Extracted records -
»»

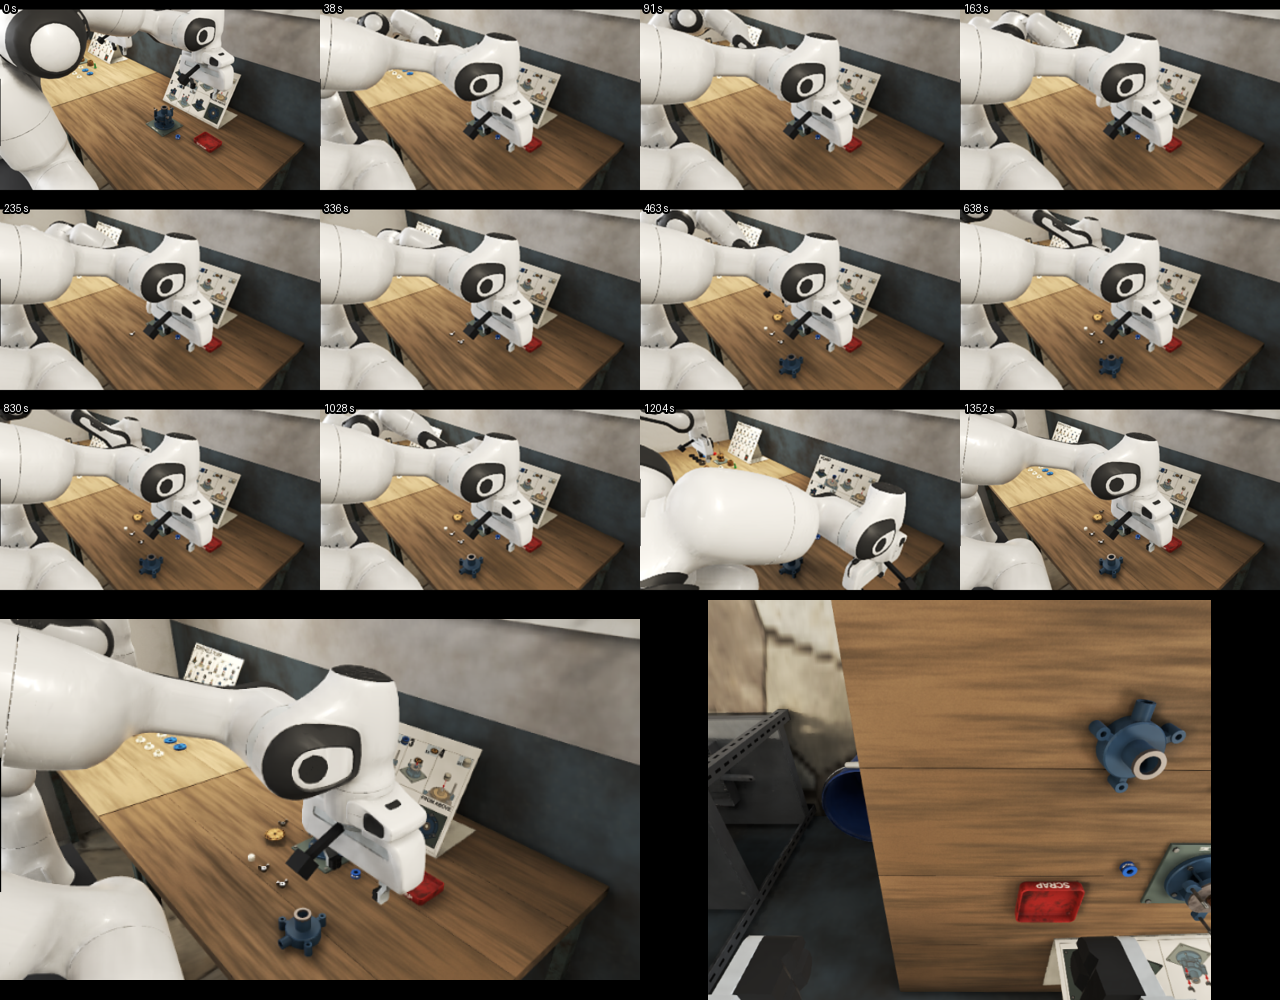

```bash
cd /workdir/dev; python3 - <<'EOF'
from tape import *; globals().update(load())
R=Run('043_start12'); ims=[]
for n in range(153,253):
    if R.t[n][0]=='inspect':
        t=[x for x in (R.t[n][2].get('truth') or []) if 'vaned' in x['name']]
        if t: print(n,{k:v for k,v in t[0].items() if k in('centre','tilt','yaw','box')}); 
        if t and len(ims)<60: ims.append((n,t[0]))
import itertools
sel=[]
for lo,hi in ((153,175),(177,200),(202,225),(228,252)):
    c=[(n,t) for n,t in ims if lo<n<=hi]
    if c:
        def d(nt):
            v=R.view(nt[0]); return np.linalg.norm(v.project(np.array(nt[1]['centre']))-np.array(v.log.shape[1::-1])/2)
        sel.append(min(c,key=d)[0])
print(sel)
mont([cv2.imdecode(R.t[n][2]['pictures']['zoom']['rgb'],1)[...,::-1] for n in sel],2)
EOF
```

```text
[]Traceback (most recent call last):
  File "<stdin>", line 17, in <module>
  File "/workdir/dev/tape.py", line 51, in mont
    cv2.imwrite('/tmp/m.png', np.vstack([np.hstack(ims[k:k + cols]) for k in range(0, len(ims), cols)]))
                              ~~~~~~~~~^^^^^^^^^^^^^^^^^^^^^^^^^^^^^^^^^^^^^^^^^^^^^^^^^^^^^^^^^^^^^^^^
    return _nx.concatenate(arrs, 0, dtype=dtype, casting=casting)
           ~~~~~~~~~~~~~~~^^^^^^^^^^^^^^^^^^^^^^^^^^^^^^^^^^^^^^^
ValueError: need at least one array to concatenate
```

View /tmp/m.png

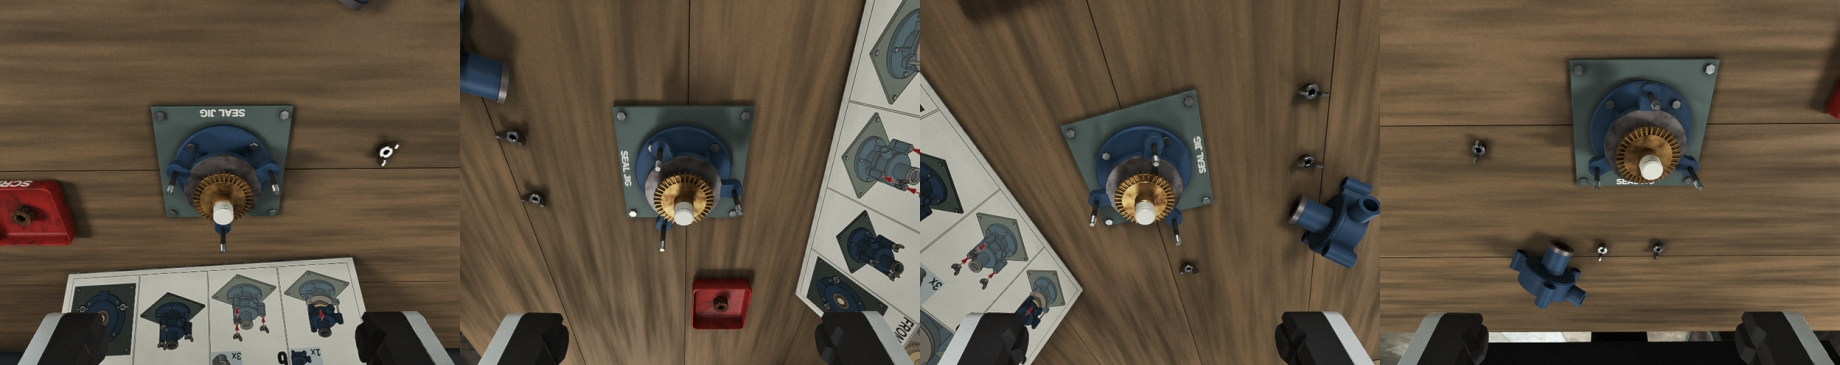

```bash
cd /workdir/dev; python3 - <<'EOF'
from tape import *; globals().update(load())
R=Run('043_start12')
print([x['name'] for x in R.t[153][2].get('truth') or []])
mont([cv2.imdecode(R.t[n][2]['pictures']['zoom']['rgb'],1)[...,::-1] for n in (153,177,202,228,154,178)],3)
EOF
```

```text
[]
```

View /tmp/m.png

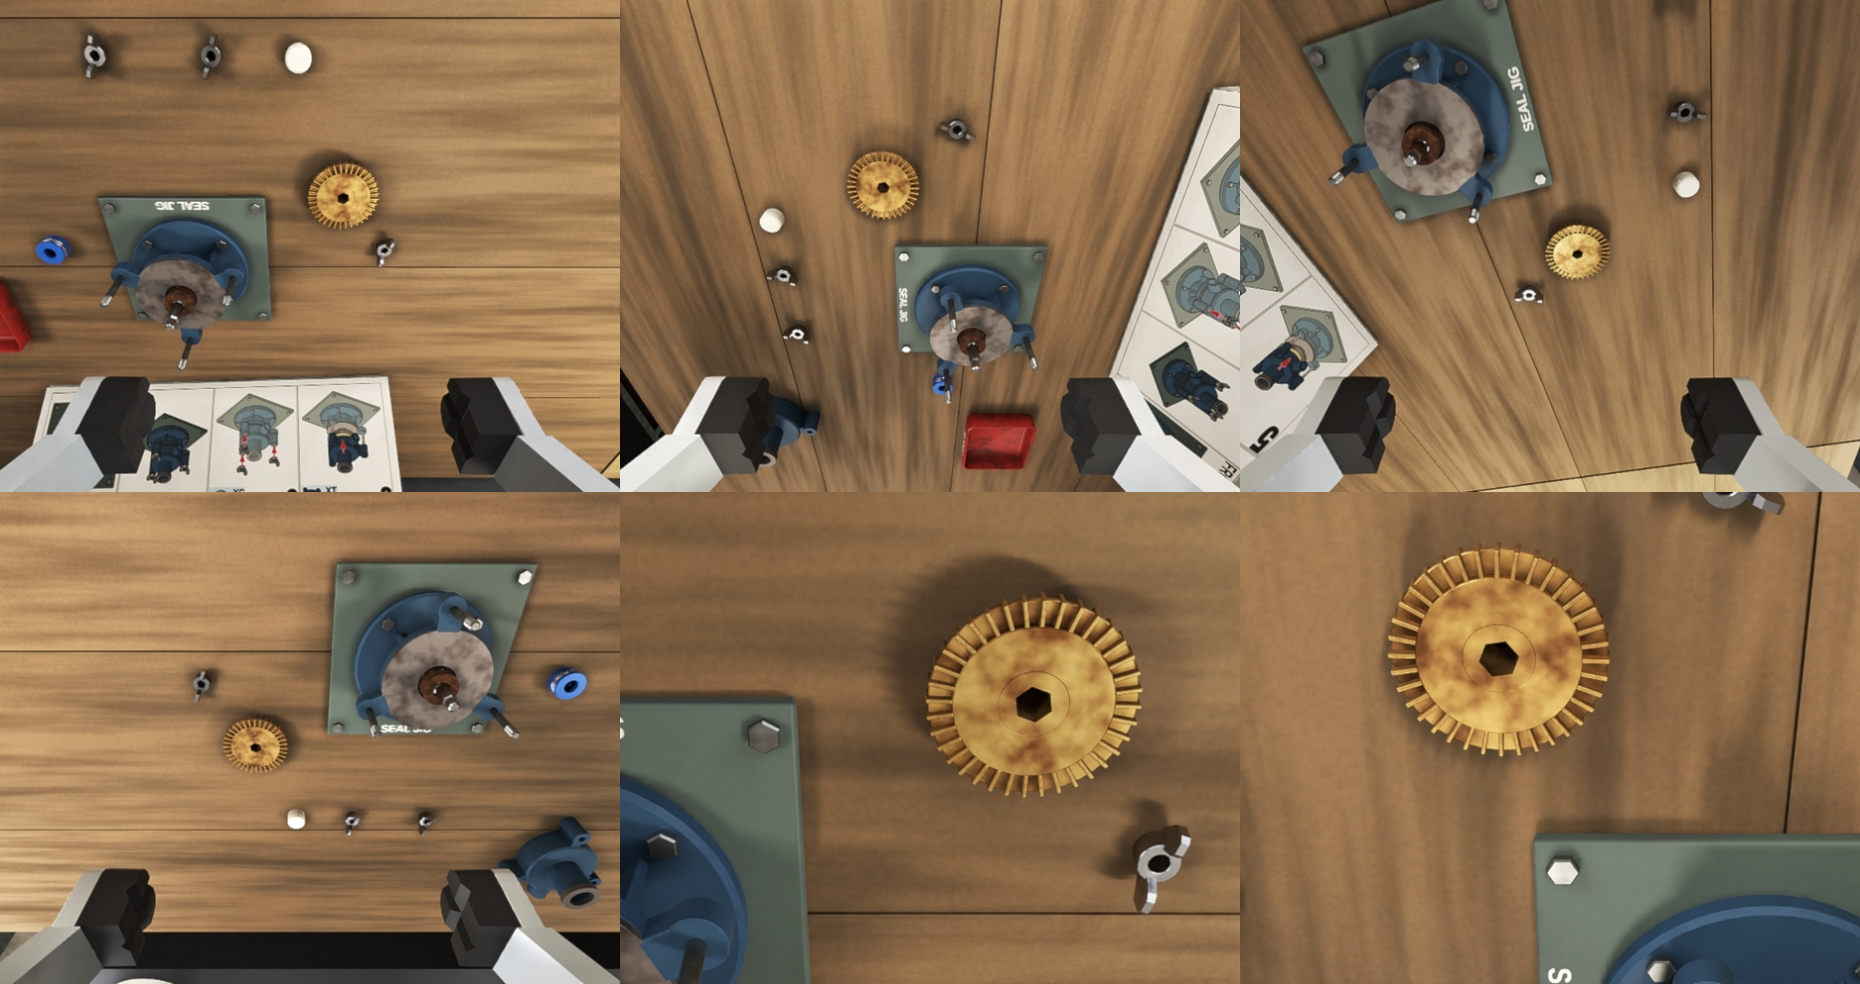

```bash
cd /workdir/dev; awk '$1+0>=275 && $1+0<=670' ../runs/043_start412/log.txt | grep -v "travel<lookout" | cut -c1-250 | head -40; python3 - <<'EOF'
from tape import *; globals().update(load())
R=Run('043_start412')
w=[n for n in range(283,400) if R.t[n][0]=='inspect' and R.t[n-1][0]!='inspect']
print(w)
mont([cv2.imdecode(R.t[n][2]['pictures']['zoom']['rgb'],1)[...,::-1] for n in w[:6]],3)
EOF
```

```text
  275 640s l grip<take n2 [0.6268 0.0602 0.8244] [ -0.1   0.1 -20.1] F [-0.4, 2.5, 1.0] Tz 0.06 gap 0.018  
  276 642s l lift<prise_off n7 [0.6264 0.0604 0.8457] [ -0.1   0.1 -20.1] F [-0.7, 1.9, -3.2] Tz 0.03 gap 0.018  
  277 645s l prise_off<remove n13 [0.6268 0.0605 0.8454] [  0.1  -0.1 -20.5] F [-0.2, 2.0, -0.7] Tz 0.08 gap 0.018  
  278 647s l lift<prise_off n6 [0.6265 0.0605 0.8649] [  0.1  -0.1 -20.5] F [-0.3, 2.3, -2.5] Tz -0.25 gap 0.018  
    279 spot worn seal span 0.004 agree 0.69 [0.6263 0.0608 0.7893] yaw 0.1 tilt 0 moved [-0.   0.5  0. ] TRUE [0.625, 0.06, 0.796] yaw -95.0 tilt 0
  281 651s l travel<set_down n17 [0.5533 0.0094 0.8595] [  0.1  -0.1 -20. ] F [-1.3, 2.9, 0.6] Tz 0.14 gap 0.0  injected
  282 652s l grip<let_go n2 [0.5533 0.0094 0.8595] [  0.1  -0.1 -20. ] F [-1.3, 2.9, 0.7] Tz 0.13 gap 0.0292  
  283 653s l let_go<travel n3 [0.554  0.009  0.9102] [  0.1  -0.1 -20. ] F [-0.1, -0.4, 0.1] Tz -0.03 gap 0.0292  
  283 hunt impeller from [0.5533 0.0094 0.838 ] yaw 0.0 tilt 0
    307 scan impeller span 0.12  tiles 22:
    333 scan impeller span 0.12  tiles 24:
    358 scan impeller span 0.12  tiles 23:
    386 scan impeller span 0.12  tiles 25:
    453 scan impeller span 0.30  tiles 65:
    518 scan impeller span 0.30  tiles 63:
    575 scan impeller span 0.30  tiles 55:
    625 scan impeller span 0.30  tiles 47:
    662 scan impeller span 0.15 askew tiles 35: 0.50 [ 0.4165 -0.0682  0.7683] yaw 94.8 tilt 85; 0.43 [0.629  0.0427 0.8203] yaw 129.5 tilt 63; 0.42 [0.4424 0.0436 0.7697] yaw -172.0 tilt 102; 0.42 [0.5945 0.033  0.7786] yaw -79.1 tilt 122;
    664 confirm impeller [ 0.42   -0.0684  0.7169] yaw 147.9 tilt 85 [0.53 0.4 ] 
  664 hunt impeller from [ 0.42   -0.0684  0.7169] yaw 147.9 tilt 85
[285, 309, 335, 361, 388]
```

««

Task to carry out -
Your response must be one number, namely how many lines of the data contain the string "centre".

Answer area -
2